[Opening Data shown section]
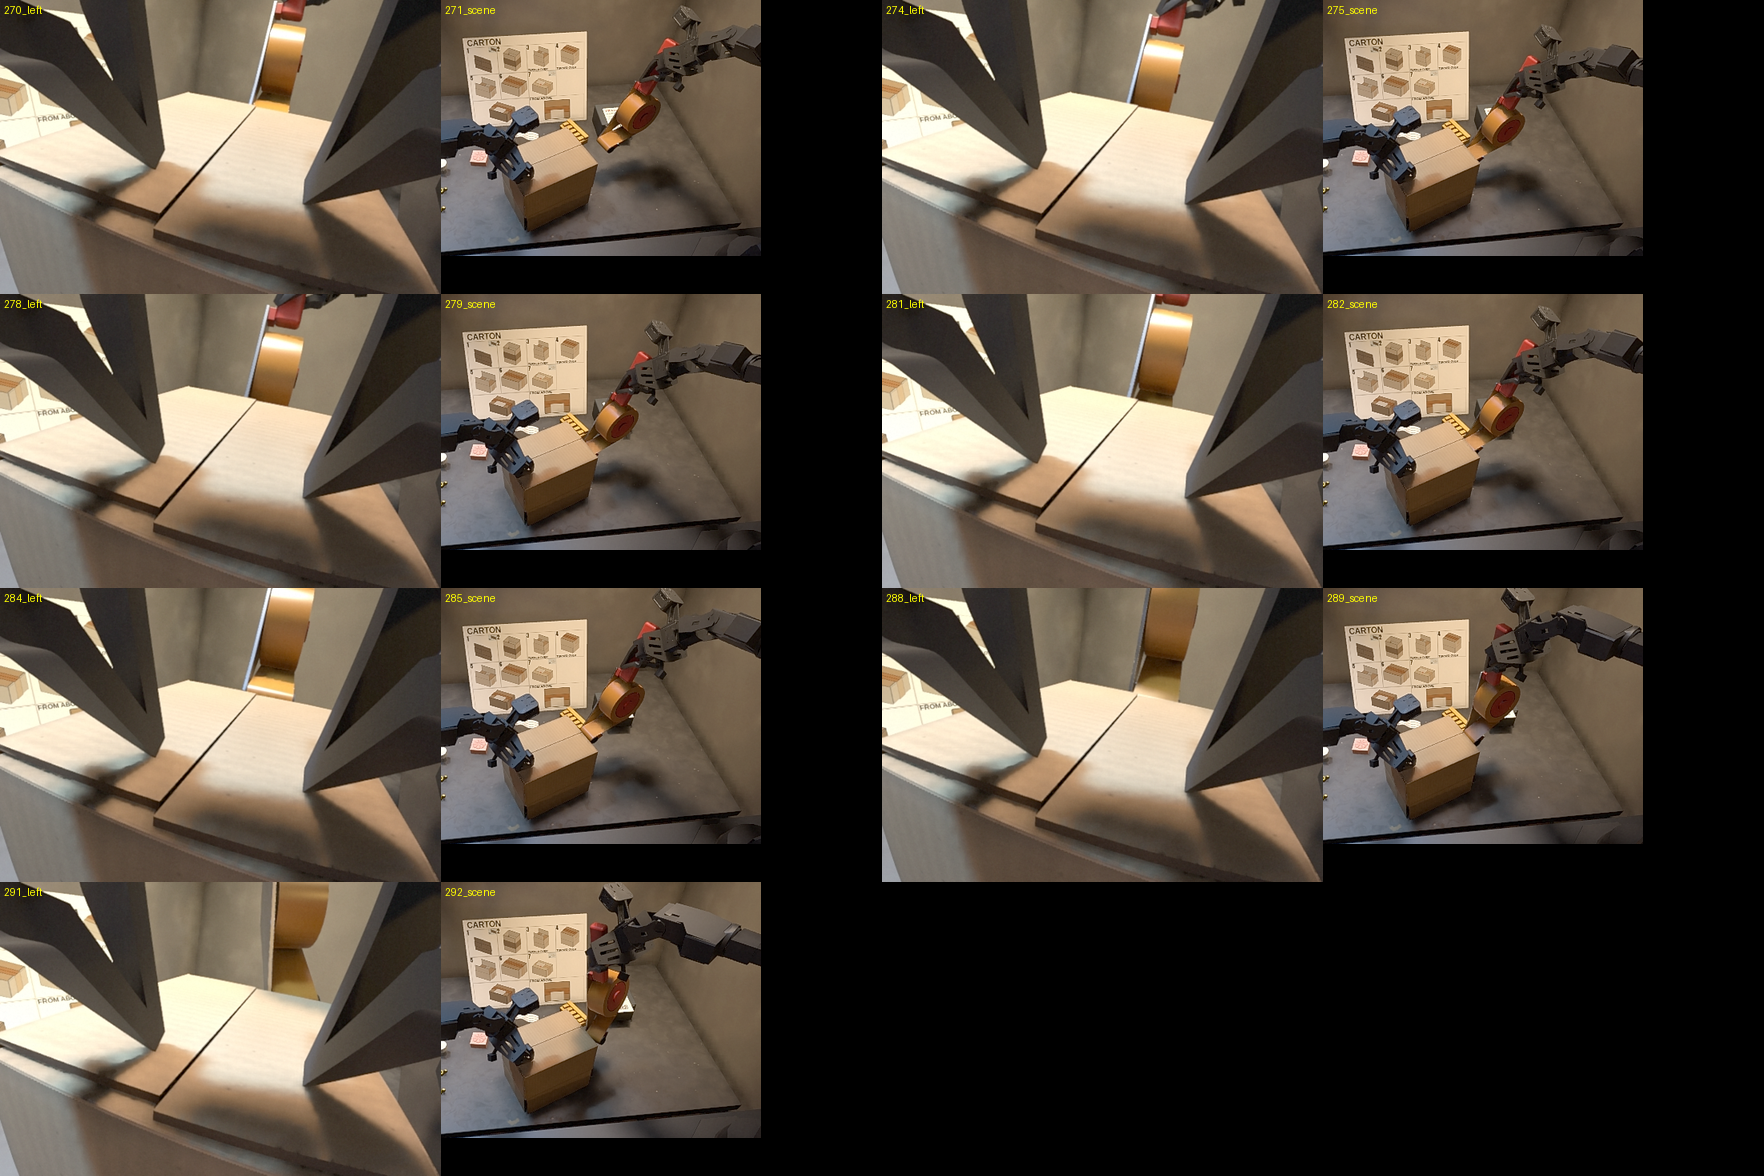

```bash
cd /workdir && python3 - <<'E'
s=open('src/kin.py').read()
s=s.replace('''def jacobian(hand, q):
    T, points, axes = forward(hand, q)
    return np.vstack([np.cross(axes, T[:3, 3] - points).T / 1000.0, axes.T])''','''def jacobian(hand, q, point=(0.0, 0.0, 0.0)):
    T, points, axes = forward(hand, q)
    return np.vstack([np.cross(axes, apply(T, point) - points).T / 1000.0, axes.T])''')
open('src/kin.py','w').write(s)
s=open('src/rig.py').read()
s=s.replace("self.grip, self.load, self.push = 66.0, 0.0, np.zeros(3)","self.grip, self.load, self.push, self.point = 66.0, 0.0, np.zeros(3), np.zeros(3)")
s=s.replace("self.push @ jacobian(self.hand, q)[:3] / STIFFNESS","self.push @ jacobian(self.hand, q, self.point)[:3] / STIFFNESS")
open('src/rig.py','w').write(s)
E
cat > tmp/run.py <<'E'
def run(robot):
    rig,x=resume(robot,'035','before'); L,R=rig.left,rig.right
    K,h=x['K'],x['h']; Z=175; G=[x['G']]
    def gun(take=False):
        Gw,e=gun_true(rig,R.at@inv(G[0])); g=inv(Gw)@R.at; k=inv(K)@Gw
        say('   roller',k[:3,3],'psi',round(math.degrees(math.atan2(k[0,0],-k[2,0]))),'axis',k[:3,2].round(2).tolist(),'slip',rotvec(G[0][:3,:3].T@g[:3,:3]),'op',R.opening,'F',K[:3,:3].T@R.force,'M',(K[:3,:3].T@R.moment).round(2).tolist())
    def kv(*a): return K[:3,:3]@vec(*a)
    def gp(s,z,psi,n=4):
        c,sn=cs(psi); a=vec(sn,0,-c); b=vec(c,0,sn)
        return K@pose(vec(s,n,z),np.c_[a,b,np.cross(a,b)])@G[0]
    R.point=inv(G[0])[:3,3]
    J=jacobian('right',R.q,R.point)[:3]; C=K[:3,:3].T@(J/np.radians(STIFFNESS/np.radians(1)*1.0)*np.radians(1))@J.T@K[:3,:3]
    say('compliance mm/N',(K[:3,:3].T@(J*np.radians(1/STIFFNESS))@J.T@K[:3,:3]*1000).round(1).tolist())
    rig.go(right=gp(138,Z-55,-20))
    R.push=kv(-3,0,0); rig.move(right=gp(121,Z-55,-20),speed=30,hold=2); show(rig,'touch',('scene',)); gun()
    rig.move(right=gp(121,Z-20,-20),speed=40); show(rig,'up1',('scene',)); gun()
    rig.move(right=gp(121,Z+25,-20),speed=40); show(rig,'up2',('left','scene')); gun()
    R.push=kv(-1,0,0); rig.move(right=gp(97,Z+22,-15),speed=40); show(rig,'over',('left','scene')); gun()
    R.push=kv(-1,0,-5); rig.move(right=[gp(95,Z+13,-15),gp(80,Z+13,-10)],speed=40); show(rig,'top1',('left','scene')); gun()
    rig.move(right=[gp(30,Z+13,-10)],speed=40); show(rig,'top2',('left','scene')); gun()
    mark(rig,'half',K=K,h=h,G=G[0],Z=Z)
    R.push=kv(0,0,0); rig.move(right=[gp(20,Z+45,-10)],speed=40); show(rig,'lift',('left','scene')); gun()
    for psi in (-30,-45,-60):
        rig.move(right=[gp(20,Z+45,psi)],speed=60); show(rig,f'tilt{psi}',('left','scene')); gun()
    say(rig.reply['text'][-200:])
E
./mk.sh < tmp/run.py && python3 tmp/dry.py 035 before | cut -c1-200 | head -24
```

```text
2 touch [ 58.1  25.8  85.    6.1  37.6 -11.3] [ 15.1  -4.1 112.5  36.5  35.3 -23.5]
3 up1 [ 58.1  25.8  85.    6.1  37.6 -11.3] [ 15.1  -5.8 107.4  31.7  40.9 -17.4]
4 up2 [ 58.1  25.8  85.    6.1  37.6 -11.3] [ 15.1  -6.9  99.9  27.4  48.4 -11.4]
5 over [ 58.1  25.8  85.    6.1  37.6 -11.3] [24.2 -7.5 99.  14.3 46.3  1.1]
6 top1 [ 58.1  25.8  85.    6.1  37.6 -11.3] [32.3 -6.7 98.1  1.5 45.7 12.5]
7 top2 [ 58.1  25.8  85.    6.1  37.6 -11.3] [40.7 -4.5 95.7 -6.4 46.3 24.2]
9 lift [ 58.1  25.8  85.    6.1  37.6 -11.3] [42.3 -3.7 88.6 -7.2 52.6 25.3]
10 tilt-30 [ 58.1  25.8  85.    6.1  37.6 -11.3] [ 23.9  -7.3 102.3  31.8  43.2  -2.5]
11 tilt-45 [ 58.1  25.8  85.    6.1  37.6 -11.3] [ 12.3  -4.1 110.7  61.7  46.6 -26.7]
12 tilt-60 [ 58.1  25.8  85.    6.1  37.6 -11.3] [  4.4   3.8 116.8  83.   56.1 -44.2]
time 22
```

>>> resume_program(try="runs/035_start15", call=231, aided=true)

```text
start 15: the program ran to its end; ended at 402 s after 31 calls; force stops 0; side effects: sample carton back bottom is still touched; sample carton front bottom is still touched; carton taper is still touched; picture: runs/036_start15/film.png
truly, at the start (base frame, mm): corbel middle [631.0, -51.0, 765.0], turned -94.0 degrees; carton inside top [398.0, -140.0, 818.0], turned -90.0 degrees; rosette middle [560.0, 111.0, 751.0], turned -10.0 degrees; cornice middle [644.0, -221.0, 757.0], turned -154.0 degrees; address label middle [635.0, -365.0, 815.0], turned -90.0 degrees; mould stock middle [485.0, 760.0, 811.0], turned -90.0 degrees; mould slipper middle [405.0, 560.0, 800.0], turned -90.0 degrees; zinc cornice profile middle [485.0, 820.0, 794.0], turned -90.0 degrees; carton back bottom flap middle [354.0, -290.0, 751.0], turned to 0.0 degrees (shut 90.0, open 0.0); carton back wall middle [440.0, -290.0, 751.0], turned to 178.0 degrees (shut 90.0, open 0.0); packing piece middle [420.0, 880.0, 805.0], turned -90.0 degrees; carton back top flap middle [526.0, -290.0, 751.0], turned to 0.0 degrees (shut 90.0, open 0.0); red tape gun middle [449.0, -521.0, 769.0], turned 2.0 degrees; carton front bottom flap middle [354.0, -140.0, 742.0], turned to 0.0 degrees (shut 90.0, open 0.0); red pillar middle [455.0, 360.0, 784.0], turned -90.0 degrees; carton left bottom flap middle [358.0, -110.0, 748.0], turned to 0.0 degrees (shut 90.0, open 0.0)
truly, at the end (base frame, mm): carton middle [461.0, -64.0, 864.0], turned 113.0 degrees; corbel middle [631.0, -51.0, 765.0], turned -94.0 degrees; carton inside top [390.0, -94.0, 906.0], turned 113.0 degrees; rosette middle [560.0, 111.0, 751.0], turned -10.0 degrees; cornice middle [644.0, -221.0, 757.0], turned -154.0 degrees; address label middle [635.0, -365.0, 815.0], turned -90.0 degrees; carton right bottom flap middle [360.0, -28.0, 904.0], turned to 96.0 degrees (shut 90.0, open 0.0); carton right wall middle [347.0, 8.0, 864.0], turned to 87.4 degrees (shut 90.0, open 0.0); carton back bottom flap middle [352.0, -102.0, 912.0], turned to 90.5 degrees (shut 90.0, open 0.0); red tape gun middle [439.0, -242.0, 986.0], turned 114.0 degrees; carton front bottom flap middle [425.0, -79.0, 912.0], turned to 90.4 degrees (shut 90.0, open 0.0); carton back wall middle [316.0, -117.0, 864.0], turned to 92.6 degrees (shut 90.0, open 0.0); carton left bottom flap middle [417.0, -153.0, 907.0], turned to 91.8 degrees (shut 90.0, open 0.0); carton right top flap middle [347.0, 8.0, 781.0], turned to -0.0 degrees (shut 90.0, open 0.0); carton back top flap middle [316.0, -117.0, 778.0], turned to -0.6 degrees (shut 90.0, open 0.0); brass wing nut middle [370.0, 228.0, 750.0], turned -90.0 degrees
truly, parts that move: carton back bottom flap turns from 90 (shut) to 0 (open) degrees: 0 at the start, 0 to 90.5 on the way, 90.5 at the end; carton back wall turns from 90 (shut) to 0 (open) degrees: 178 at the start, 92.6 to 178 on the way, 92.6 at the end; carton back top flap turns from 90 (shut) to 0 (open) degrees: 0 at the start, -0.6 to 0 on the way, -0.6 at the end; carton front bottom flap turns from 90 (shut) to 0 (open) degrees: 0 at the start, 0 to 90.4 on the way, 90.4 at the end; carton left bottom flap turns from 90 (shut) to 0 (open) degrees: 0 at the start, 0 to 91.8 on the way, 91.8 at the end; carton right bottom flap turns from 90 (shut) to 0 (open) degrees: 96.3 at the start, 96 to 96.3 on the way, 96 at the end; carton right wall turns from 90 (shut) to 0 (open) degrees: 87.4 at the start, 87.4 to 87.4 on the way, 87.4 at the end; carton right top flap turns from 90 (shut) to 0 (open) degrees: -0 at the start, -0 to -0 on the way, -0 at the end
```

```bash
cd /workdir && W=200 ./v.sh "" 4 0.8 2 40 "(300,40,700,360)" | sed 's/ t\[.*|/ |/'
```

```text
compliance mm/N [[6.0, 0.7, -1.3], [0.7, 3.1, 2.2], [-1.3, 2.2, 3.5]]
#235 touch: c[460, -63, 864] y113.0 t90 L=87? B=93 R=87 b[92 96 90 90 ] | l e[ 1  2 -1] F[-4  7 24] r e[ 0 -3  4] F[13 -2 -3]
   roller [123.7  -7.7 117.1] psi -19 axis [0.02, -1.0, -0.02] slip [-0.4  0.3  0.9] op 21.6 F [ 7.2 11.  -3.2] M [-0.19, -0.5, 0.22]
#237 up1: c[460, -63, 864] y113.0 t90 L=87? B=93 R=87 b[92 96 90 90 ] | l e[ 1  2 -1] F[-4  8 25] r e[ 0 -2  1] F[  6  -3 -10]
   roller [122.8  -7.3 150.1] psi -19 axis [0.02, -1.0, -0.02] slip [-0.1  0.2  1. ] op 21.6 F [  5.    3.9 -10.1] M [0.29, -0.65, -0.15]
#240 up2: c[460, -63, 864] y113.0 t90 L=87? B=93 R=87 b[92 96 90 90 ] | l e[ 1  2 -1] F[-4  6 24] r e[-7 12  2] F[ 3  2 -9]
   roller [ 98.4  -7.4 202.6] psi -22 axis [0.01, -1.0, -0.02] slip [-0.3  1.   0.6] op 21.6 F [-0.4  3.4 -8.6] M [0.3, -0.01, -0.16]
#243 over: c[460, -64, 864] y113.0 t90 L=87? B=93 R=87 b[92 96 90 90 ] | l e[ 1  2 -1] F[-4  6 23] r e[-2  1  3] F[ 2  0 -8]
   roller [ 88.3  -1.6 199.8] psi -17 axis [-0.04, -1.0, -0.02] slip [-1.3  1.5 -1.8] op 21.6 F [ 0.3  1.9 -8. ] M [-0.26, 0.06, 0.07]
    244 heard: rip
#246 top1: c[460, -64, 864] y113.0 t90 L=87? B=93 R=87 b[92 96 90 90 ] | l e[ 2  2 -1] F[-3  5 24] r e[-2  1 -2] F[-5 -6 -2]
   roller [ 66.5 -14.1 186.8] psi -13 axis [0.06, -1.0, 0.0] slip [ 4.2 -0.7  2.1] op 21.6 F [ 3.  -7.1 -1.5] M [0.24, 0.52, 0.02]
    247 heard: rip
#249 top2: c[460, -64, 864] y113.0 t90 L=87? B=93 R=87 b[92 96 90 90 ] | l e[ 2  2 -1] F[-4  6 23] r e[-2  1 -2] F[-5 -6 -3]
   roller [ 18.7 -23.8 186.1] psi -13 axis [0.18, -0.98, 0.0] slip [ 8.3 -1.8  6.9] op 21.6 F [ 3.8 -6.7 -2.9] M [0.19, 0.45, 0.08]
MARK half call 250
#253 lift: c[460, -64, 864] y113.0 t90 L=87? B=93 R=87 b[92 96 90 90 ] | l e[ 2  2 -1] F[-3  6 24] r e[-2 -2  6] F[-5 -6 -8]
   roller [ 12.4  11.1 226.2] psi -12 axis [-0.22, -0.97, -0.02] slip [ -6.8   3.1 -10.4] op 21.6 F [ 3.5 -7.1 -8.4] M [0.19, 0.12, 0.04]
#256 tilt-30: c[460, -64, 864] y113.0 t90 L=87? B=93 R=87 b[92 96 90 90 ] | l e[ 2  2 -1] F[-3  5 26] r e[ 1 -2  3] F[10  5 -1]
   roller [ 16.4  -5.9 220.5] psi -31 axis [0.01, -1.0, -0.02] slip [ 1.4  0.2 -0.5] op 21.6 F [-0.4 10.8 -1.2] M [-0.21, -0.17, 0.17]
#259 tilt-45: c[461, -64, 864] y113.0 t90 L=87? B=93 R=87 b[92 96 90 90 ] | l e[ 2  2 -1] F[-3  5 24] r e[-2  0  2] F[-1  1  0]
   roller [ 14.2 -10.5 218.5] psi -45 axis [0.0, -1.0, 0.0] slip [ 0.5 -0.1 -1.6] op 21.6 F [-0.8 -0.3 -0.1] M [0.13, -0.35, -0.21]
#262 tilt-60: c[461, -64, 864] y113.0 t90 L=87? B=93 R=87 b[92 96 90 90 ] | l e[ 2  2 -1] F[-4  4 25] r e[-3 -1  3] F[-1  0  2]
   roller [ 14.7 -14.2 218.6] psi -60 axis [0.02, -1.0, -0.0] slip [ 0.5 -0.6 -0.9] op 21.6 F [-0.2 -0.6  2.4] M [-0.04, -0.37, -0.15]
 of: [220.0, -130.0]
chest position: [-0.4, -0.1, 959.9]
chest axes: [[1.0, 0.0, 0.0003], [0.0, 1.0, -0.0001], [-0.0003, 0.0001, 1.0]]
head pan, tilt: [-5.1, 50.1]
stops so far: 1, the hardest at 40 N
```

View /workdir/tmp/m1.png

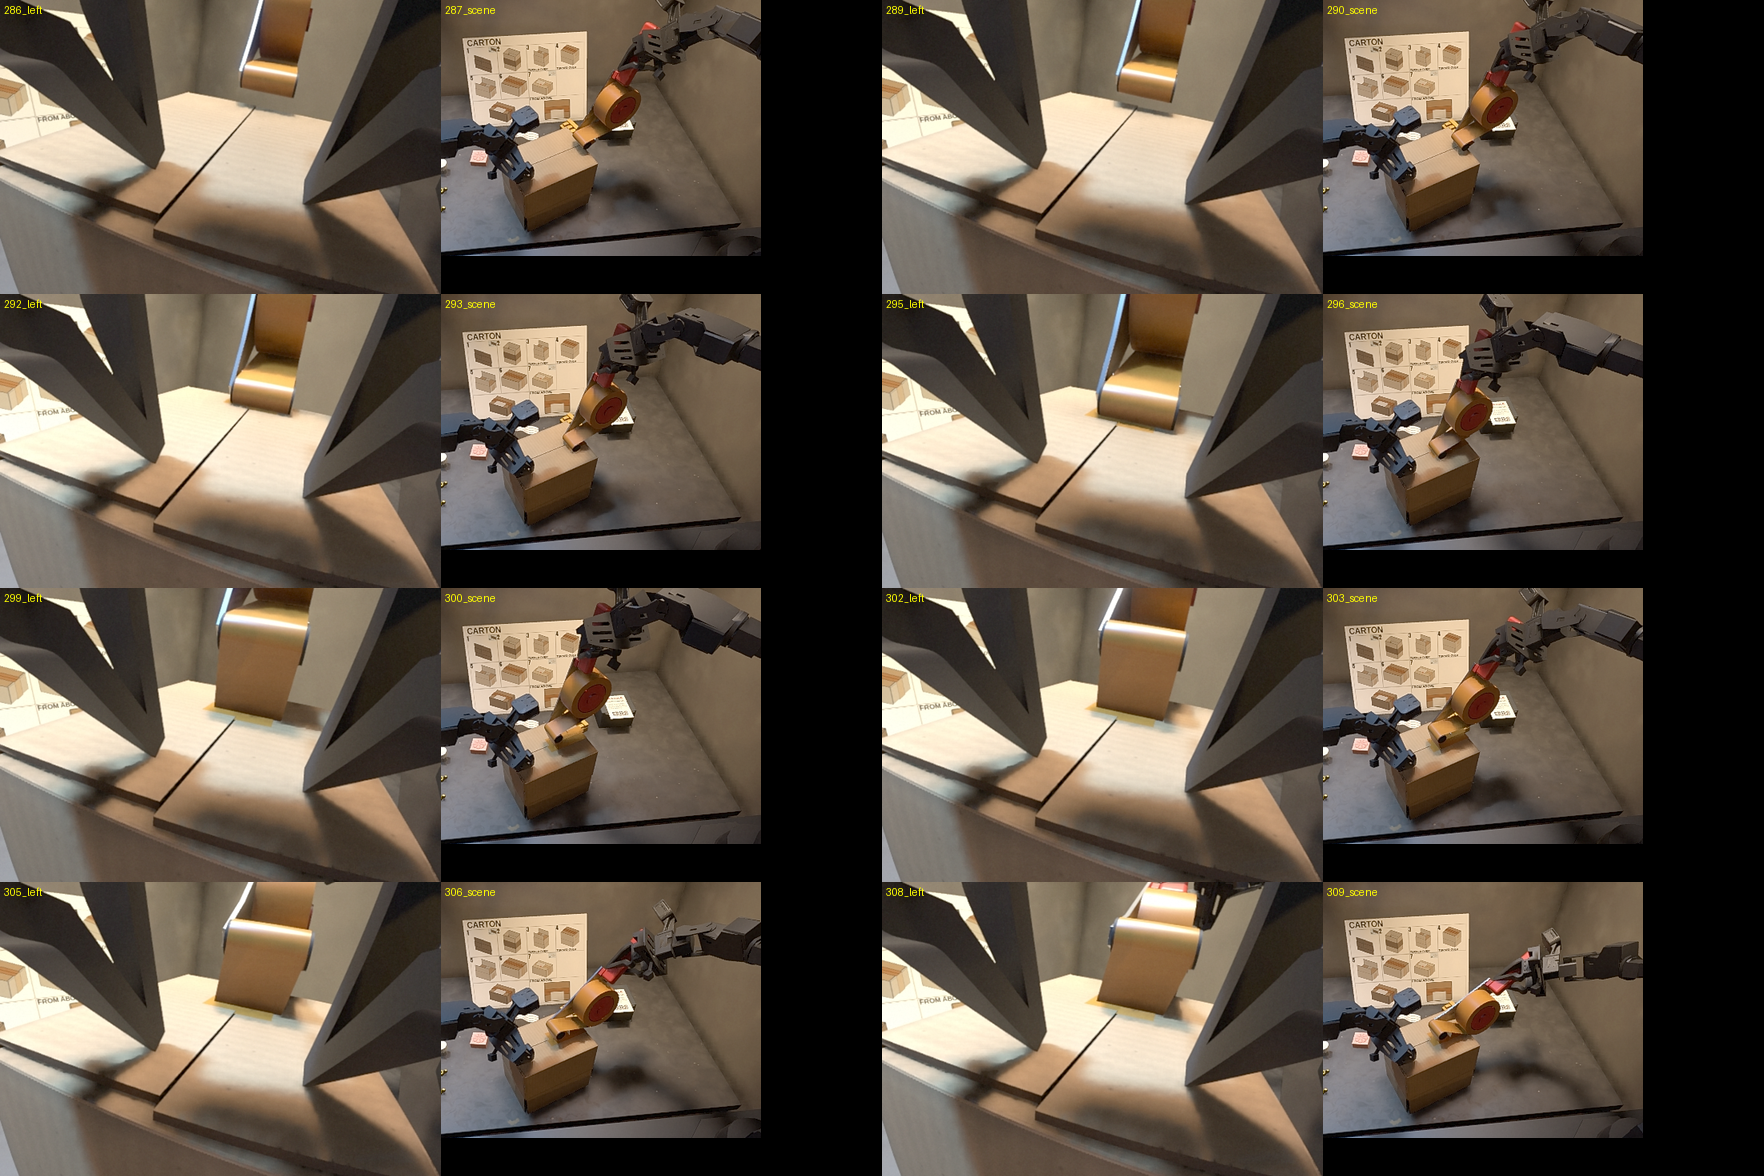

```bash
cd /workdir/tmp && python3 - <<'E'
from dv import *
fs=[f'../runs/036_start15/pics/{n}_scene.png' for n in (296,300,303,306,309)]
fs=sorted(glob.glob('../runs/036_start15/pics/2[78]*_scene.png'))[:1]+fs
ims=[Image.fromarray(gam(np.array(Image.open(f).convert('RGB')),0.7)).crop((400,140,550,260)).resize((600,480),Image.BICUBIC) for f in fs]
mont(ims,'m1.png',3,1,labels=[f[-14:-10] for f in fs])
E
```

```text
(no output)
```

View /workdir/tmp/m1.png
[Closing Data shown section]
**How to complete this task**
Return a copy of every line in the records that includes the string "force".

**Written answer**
        say('   roller',k[:3,3],'psi',round(math.degrees(math.atan2(k[0,0],-k[2,0]))),'axis',k[:3,2].round(2).tolist(),'slip',rotvec(G[0][:3,:3].T@g[:3,:3]),'op',R.opening,'F',K[:3,:3].T@R.force,'M',(K[:3,:3].T@R.moment).round(2).tolist())
start 15: the program ran to its end; ended at 402 s after 31 calls; force stops 0; side effects: sample carton back bottom is still touched; sample carton front bottom is still touched; carton taper is still touched; picture: runs/036_start15/film.png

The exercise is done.